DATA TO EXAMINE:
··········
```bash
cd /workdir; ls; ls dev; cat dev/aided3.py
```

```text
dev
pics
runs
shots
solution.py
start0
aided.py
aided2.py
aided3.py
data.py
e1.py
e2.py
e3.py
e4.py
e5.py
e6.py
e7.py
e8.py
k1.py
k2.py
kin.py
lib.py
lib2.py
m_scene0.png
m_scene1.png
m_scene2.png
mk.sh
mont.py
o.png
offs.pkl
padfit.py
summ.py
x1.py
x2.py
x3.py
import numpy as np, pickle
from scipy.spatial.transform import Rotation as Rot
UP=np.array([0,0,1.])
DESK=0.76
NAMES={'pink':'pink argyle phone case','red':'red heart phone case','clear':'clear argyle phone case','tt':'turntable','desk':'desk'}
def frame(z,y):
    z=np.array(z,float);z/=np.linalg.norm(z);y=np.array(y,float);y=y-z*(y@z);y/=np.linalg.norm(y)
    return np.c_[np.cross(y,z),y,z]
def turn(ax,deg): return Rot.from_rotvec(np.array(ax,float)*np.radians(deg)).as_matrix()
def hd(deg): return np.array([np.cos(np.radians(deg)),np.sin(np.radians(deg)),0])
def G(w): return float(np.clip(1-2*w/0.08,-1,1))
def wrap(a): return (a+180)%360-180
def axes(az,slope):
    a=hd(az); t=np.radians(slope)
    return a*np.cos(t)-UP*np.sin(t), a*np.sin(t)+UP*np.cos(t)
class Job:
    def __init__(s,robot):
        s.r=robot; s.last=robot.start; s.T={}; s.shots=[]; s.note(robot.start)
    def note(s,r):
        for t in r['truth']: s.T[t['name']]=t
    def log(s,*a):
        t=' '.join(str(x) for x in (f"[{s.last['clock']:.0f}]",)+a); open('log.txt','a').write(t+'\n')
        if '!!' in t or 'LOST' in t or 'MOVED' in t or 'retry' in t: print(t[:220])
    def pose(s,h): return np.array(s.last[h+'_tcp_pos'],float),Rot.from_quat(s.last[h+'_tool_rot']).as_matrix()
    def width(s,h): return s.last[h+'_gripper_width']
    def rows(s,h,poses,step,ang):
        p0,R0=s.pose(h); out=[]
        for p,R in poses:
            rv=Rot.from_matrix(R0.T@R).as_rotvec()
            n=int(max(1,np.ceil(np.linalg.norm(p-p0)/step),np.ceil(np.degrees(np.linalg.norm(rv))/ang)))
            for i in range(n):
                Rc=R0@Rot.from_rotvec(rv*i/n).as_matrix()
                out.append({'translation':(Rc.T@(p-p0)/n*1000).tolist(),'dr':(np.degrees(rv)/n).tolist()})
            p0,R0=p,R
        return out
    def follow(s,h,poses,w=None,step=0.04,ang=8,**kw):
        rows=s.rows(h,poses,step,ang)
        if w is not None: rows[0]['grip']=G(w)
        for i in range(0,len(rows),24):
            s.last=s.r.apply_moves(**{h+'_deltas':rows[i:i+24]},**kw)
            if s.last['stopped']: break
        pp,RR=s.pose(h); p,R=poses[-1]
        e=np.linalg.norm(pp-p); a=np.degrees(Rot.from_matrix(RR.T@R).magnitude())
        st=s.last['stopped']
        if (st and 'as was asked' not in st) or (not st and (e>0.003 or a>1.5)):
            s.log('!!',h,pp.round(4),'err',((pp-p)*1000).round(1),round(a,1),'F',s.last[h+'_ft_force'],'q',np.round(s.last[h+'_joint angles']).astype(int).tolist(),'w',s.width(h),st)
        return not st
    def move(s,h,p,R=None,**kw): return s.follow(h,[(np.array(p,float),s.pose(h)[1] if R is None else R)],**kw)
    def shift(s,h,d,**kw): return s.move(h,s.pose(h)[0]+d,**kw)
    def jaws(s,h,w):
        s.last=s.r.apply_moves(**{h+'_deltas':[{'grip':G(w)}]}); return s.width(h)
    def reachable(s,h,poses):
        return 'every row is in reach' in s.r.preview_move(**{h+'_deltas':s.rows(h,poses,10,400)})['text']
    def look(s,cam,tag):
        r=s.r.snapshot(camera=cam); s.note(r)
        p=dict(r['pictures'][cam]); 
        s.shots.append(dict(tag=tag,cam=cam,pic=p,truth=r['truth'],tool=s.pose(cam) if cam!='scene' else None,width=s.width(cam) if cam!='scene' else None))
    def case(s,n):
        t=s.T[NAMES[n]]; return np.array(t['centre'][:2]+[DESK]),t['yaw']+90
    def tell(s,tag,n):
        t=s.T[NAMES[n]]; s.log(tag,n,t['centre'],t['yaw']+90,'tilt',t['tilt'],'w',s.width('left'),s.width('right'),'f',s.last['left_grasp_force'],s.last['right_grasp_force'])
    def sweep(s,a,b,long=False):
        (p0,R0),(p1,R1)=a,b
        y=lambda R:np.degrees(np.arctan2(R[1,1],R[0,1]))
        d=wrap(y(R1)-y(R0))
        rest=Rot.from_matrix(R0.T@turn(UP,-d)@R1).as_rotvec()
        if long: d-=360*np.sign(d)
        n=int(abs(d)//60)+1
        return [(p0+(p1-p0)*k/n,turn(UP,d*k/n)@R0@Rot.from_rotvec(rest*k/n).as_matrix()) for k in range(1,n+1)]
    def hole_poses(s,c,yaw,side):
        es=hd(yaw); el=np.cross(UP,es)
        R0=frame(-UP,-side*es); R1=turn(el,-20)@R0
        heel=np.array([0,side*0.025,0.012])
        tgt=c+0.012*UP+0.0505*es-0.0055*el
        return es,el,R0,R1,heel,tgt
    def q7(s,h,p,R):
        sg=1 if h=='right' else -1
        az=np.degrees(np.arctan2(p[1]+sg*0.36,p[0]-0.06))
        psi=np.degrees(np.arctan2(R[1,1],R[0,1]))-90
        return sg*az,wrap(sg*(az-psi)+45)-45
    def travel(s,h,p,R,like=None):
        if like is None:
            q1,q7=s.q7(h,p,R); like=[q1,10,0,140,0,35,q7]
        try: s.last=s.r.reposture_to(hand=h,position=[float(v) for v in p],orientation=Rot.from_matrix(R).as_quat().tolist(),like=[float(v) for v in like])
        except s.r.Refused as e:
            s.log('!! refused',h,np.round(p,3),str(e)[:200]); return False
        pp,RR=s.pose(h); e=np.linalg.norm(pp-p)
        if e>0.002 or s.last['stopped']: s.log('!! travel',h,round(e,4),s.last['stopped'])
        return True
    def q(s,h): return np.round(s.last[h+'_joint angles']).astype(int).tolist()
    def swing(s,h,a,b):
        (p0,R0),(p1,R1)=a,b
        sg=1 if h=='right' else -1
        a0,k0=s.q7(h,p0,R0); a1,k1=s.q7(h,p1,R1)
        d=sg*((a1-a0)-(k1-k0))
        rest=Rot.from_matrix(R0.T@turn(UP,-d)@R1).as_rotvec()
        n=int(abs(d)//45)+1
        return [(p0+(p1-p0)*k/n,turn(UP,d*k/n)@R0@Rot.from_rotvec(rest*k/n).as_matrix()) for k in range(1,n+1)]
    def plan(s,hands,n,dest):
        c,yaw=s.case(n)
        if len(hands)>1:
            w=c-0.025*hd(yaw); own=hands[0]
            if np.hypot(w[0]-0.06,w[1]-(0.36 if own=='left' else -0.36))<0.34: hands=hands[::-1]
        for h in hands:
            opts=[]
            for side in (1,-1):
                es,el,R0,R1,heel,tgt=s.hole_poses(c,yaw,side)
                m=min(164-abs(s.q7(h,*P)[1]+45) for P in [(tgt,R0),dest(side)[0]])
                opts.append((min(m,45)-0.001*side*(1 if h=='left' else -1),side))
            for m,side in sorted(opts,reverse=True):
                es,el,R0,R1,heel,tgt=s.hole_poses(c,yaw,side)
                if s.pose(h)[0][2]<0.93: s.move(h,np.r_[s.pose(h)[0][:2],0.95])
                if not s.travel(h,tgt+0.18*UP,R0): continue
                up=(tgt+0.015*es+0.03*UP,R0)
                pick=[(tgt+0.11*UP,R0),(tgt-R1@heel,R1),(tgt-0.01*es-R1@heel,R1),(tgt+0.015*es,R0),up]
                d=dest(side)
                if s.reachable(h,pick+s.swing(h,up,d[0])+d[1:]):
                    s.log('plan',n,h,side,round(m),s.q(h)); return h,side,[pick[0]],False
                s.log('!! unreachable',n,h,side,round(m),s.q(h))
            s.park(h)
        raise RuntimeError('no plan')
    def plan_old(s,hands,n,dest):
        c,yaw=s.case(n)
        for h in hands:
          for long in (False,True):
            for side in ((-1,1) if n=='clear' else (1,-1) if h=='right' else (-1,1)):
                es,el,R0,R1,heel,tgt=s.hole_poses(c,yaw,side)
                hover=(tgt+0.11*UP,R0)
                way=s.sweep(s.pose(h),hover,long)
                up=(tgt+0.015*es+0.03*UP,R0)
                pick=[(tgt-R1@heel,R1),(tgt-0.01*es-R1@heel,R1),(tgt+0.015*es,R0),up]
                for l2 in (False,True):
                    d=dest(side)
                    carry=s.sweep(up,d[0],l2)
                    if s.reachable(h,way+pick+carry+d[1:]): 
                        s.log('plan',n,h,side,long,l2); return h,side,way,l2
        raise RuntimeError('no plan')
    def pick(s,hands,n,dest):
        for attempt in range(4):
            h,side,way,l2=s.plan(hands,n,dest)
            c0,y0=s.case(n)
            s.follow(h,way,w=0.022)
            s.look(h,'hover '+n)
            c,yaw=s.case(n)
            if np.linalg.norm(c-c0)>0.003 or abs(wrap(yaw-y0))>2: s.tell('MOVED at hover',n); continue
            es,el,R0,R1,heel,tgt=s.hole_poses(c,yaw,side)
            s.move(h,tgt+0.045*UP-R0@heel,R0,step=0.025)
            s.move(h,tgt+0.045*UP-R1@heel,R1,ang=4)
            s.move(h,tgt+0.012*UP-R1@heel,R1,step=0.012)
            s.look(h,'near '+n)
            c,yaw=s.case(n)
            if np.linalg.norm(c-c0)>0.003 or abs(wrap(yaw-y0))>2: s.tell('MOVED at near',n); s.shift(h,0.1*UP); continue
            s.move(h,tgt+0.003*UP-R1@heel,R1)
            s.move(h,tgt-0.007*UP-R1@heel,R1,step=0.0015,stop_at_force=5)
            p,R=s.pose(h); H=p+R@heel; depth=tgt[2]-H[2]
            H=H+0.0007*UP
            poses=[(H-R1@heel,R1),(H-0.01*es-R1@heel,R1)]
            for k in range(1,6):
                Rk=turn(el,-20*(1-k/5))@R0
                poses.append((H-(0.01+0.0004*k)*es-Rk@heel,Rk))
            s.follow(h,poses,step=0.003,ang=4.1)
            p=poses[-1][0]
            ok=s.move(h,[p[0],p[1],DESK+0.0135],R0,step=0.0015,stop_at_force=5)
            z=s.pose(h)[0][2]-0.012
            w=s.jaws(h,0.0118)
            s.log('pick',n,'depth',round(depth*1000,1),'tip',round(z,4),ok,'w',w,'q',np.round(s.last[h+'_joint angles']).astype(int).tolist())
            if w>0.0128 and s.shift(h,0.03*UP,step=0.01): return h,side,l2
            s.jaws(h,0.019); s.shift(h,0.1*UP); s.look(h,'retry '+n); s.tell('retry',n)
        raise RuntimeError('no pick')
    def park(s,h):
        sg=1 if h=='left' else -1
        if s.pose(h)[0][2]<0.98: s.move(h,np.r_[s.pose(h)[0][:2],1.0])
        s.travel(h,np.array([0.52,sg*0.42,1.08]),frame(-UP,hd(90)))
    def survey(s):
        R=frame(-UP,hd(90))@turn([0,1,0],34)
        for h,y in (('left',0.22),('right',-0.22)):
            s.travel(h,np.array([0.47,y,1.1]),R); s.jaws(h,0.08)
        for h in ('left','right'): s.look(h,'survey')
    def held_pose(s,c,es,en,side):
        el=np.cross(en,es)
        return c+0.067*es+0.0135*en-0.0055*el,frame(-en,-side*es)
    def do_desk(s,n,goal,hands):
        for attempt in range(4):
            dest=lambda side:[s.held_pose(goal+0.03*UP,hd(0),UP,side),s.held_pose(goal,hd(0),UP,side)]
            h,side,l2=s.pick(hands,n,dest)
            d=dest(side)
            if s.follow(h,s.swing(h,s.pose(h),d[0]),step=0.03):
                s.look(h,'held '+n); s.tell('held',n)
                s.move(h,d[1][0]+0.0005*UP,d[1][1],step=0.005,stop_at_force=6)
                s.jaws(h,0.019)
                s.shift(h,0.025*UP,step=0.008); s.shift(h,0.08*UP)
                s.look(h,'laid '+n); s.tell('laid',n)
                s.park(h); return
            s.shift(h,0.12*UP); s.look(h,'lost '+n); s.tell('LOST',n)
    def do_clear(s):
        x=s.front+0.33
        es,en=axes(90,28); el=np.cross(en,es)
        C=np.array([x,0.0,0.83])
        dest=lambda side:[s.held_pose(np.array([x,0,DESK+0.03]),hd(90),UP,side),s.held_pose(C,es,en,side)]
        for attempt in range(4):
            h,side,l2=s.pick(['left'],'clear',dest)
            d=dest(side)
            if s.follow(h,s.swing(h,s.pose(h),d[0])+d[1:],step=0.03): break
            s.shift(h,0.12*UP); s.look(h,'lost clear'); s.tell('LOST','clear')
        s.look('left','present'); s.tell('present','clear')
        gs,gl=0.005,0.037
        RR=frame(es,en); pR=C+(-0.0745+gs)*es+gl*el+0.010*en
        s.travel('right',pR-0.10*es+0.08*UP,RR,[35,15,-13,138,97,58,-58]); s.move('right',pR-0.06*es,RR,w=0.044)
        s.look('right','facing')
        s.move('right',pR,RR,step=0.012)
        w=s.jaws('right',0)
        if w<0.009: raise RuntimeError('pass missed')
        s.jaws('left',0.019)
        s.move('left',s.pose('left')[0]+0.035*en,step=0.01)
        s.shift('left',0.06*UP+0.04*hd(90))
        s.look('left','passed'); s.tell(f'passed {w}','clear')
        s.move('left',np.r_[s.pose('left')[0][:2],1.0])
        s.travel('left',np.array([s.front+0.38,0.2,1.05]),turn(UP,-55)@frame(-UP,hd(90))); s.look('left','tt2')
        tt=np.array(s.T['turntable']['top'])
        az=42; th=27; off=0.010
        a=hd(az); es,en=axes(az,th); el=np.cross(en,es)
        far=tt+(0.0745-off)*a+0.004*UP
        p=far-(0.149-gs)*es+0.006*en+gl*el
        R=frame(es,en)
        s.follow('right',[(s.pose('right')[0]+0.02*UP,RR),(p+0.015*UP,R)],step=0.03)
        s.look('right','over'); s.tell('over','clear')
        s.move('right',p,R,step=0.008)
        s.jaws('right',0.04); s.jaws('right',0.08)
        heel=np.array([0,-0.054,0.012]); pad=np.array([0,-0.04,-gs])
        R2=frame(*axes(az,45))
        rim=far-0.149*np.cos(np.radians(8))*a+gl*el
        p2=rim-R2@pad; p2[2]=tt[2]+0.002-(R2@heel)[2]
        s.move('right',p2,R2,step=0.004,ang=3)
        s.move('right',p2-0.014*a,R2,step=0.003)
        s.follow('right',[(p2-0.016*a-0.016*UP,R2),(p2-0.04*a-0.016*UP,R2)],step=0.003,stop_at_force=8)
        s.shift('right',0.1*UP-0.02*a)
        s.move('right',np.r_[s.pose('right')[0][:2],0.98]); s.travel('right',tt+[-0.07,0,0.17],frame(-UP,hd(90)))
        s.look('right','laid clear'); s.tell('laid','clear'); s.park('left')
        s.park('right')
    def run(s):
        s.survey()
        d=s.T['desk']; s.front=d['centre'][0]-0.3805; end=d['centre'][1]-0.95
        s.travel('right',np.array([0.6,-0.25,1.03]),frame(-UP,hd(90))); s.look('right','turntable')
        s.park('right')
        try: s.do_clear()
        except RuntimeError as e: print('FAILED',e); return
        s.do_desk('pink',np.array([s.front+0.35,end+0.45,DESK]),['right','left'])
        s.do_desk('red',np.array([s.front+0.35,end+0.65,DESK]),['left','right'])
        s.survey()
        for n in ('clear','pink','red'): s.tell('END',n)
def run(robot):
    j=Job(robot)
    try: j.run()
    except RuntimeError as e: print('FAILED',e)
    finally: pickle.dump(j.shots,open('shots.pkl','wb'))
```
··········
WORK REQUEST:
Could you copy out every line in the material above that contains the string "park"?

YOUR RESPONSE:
            s.park(h)
    def park(s,h):
                s.park(h); return
        s.look('right','laid clear'); s.tell('laid','clear'); s.park('left')
        s.park('right')
        s.park('right')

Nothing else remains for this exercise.